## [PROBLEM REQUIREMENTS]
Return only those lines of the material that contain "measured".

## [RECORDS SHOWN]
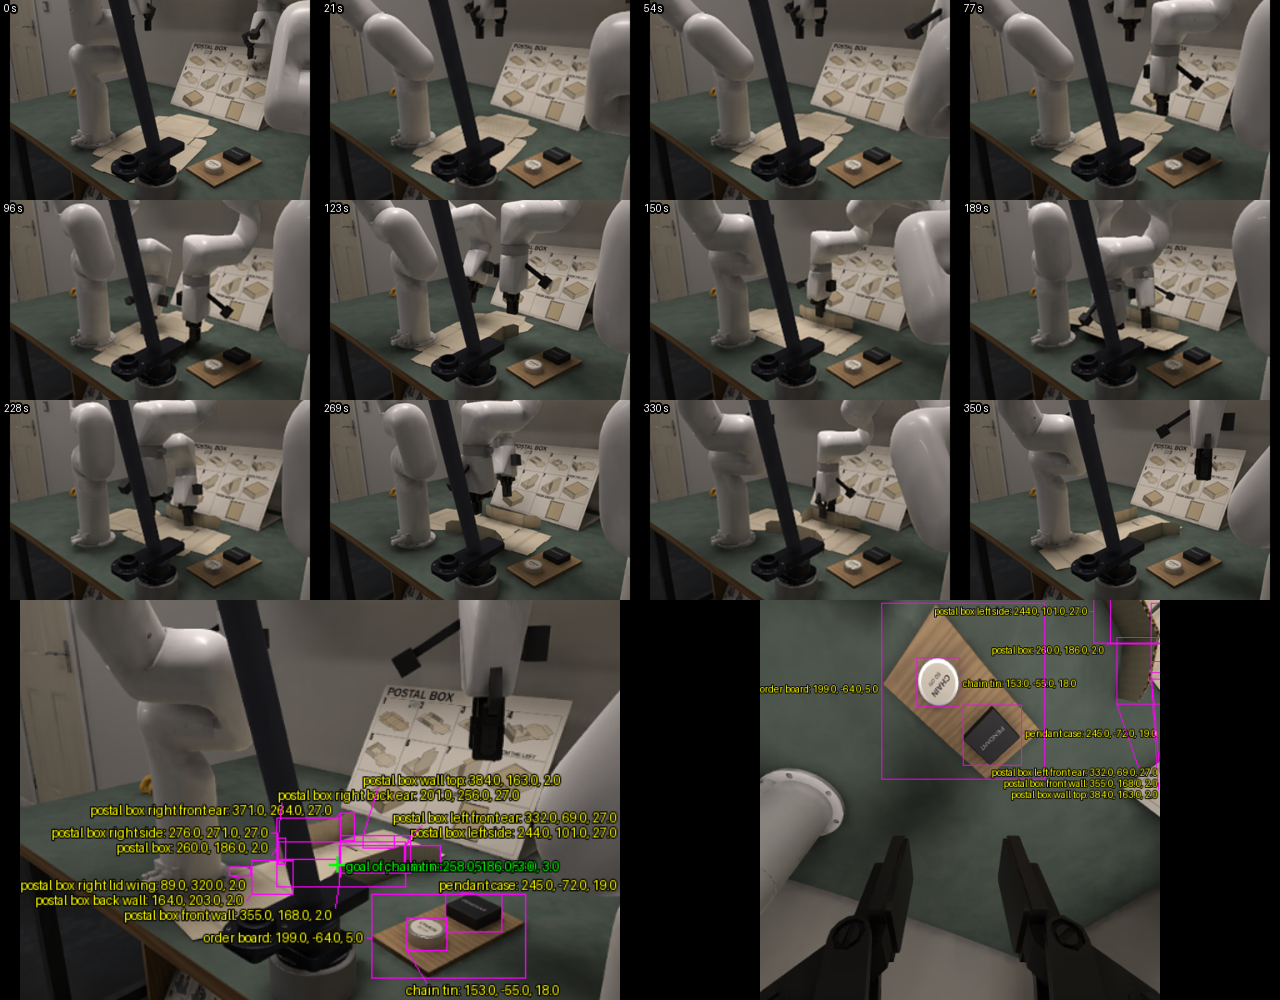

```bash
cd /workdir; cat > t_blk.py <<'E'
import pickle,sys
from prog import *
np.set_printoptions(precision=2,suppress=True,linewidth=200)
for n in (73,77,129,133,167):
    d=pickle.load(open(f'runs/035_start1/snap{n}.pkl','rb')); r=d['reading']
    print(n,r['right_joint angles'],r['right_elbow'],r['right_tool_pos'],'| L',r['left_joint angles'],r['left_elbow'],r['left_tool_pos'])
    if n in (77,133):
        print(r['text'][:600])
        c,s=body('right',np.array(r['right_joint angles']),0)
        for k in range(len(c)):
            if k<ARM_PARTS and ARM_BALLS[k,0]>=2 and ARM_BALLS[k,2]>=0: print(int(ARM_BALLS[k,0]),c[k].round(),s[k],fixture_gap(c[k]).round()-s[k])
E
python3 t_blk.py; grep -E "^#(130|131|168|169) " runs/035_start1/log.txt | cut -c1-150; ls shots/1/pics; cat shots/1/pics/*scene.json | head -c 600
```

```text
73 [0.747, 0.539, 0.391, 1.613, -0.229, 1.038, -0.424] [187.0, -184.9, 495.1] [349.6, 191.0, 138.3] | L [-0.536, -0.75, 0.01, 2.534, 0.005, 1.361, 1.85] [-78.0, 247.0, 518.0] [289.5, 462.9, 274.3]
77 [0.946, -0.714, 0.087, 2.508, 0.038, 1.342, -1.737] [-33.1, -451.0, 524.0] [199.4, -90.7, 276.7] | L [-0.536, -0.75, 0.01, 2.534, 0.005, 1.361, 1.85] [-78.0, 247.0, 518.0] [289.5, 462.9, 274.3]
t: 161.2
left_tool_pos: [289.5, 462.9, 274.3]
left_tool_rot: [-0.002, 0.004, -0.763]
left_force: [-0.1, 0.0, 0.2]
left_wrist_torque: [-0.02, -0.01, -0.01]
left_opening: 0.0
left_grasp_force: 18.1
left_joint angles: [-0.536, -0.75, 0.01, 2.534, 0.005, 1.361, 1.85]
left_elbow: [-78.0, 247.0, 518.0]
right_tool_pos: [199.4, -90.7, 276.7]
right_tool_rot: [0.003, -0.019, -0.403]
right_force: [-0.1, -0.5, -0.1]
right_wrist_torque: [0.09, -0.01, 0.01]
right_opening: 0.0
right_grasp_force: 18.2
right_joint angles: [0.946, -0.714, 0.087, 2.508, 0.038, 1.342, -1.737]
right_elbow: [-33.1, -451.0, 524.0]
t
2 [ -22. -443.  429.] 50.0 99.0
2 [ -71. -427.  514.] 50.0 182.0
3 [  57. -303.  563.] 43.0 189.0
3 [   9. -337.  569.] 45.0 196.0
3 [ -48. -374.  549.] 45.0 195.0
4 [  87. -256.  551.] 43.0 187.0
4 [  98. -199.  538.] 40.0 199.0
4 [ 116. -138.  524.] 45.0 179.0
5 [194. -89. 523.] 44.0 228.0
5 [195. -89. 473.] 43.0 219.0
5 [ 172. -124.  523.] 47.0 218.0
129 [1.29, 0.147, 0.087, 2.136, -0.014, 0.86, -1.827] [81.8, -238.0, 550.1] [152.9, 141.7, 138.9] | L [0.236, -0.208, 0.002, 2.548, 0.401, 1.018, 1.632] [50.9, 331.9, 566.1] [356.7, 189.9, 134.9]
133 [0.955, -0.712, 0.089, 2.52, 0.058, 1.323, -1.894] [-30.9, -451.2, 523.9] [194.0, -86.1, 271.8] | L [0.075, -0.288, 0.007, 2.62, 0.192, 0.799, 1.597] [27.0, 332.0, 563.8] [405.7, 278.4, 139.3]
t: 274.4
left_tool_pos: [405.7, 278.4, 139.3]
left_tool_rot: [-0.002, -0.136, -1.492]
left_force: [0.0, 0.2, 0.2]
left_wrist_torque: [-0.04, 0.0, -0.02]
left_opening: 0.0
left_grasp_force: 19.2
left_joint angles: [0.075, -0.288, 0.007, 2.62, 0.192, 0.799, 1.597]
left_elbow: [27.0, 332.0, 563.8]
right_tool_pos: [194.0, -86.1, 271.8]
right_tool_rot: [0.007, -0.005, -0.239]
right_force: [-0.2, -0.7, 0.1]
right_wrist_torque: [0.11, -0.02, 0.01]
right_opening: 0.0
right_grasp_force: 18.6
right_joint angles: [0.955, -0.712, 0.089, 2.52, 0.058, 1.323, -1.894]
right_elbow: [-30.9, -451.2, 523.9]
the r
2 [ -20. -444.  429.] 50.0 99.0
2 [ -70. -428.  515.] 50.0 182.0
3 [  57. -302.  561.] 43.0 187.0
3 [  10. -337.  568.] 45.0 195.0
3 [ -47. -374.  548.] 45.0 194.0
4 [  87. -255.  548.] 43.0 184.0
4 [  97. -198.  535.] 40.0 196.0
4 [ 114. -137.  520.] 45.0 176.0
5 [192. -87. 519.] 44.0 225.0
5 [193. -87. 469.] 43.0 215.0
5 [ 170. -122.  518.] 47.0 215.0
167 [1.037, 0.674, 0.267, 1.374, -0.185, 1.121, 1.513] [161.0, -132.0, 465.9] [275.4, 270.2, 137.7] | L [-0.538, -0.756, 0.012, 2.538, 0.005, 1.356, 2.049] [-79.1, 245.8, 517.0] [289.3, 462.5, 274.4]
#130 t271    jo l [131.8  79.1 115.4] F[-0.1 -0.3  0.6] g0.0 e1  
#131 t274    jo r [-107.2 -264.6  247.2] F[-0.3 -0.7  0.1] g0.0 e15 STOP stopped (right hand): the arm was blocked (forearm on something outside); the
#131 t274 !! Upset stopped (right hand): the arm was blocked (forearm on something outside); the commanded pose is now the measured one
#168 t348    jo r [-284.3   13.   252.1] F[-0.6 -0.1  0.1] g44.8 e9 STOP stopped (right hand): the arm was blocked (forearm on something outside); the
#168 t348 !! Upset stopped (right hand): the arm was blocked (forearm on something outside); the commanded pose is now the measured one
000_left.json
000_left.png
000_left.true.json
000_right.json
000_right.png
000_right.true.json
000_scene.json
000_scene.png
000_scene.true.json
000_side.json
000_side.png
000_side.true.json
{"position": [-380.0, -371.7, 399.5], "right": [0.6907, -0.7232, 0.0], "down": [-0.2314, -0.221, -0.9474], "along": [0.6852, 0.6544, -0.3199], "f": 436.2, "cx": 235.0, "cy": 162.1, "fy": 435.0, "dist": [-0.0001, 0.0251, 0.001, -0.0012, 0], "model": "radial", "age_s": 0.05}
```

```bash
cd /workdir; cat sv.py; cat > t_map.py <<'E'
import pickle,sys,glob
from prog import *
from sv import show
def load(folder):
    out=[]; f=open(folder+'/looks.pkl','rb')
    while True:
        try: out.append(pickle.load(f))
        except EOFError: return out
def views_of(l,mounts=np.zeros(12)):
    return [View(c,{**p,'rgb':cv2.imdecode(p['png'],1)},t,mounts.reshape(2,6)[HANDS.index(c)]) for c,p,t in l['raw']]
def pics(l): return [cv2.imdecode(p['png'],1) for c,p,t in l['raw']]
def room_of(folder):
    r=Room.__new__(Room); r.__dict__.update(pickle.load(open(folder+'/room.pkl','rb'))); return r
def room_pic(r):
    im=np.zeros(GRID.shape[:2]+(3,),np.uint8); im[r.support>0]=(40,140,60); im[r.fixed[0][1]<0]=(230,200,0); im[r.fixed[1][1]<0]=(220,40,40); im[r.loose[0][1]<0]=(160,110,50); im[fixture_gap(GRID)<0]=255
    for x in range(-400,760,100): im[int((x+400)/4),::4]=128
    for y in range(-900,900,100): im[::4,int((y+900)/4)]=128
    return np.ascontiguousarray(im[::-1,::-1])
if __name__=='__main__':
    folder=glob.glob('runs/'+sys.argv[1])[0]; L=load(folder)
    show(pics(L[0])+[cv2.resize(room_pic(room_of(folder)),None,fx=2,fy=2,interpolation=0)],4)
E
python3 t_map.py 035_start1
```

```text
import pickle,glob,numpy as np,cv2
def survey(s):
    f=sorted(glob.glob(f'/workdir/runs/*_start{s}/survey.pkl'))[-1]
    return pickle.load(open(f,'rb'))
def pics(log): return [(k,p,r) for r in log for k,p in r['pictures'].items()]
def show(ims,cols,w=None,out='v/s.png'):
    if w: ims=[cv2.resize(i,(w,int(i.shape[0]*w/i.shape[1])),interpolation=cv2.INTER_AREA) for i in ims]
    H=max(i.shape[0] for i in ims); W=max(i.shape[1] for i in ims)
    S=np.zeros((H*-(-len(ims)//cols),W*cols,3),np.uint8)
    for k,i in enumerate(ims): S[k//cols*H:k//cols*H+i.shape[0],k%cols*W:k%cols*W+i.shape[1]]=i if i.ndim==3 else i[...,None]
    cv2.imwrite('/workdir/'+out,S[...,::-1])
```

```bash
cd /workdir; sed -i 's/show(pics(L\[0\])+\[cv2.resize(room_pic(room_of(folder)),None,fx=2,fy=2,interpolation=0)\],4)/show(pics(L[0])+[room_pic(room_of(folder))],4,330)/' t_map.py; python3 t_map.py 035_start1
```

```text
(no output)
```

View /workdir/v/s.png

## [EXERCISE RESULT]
#131 t274 !! Upset stopped (right hand): the arm was blocked (forearm on something outside); the commanded pose is now the measured one
#168 t348 !! Upset stopped (right hand): the arm was blocked (forearm on something outside); the commanded pose is now the measured one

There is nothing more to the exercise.